Once it was the Paris of the East -- back in the 1930s, Shanghai was the heart of Asia. Now, after long years in the wilderness, luxury hotel groups are betting the city will reclaim its lost crown.
"Shanghai is a rising star in Asia," said Jean-Pierre Doesse, general manager of the Four Seasons Hotel, which opens its doors next month.
The 434-room Four Seasons is just one of the hotels which is hoping that Shanghai will attract a steady stream of rich business people in the years to come and will not turn into another Asian disaster story.
The J.W. Marriot has also just opened the 218-room "Courtyard by Marriott" in Shanghai's Pudong financial district and will open a second, larger hotel this July.
Meanwhile, international chain Westin are also getting in on the act, opening a new hotel close the city's historic Bund waterfront. The current Westin, near Hongqiao airport outside the city center, is being rebranded as a Sheraton.
Much of the optimism is based on a hoped-for boom following China's membership of the WTO.
"With China's accession to WTO, Marriott sees huge business opportunities in China, in particular Shanghai which is the financial hub for China," said Daniel Lai, Marriott International's regional sales and marketing chief.
The rush to open new hotels means that by the end of 2002, there will be more than 1,000 new rooms in the city pitching for business at the four- and five-star end of the market.
However, would-be doom merchants point at Bangkok as a cautionary tale. At the beginning of the 1990s, upmarket hotels poured into Bangkok to meet the demands of the country's burgeoning tourist industry, but soon there was a glut of rooms and not nearly enough tourists to fill them.
"Nobody made the money they thought they would," said one former hotelier.
A lot of money is being wagered on Shanghai proving different, despite its lack of a thriving tourist trade.
Hong Kong survived cyclical downturns of the hotel business because it was the financial center of Asia and the hotel chains are hoping Shanghai will step into its shoes.
Shanghai stands at the center of the Yangtze delta region, the heart of China's trade engine. The country's textile factories and manufacturing base flourishes in towns around the city.
Furthermore, the city's universities turn out graduates with better English than their equivalents in cosmopolitan Hong Kong and who work longer hours for less pay, helping oil the wheels of Shanghai's growing role as a service center.

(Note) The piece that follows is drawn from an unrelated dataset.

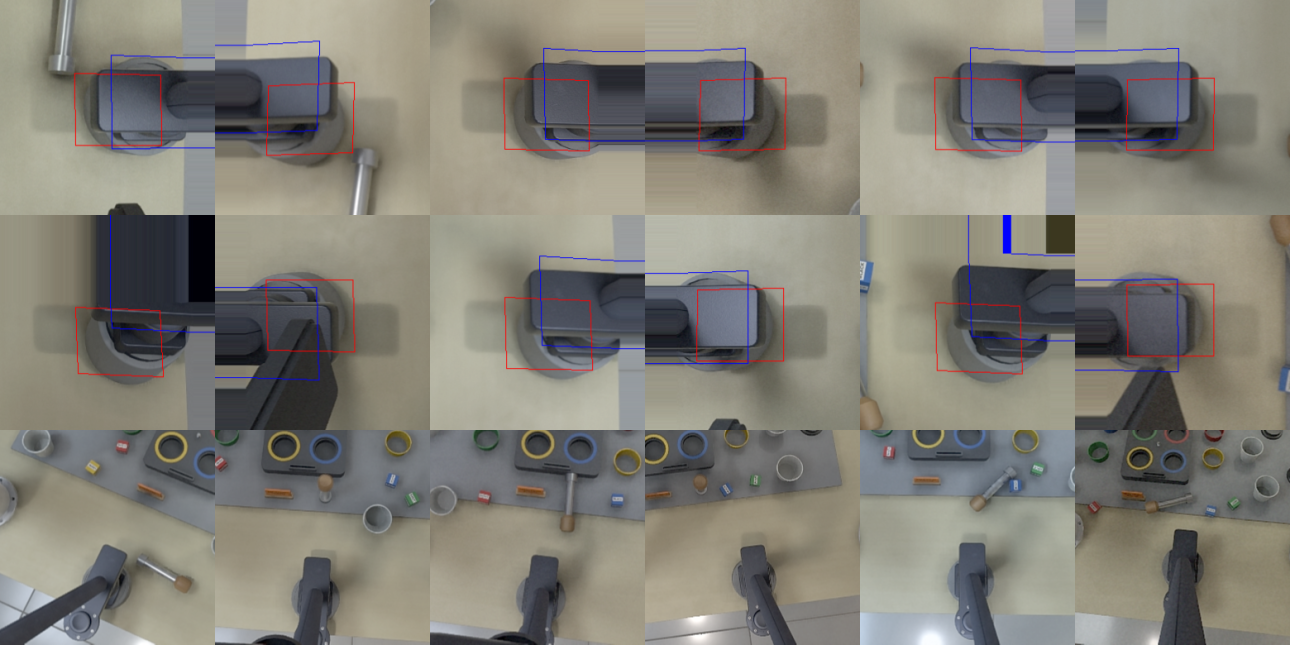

"Shanghai has a growing middle class. The people have a pleasant disposition and more importantly, they have brains," said Alan Hepburn, chief operating officer of a new seven-storey development on the Bund.
The venue will feature a restaurant from the world-famous and highly exclusive Nobu chain, partly owned by actor Robert De Niro, as well as galleries, designer shops and a spa.
"Most people are taking a very bullish view of the city. In fact, there are no breaks on Shanghai right now," said Hepburn.
Tina Liu, communications director of Shanghai's Grand Hyatt -- the world's highest hotel -- goes further.
"Shanghai is going to be a leader and an economic heart of Asia. Because China is such a big part of Asia and Shanghai is the dragon's head, that will replace a small place like Singapore or Hong Kong," she said.
When Hyatt began planning the hotel, which tops the Golden Trade Tower owned by the Chinese finance ministry, Pudong was little more than paddy fields, and the new hotel boom shows that many hope for the same growth rate in the coming decade.
"When we first signed on the project people asked why we chose Pudong because there was nothing here. Hyatt has always been a hotel group that has view of the future," said Liu with pride.
And the future is rosy? Not necessarily. There remain many lurking problems under Shanghai's glossy surface.
For the moment, China's currency remains unconvertible, which protects stock markets choked with companies hemorrhaging money, and banks on the brink of insolvency by international standards.
Such yawning financial chasms bar the route to Shanghai overtaking Hong Kong as the financial center of China, let alone the region.
By the end of the year, Shanghai will have more than enough luxury hotels, but demand will take a few years to catch up.
If WTO fails to prove the business bonanza many are hoping for, there will be a lot of empty rooms to fill.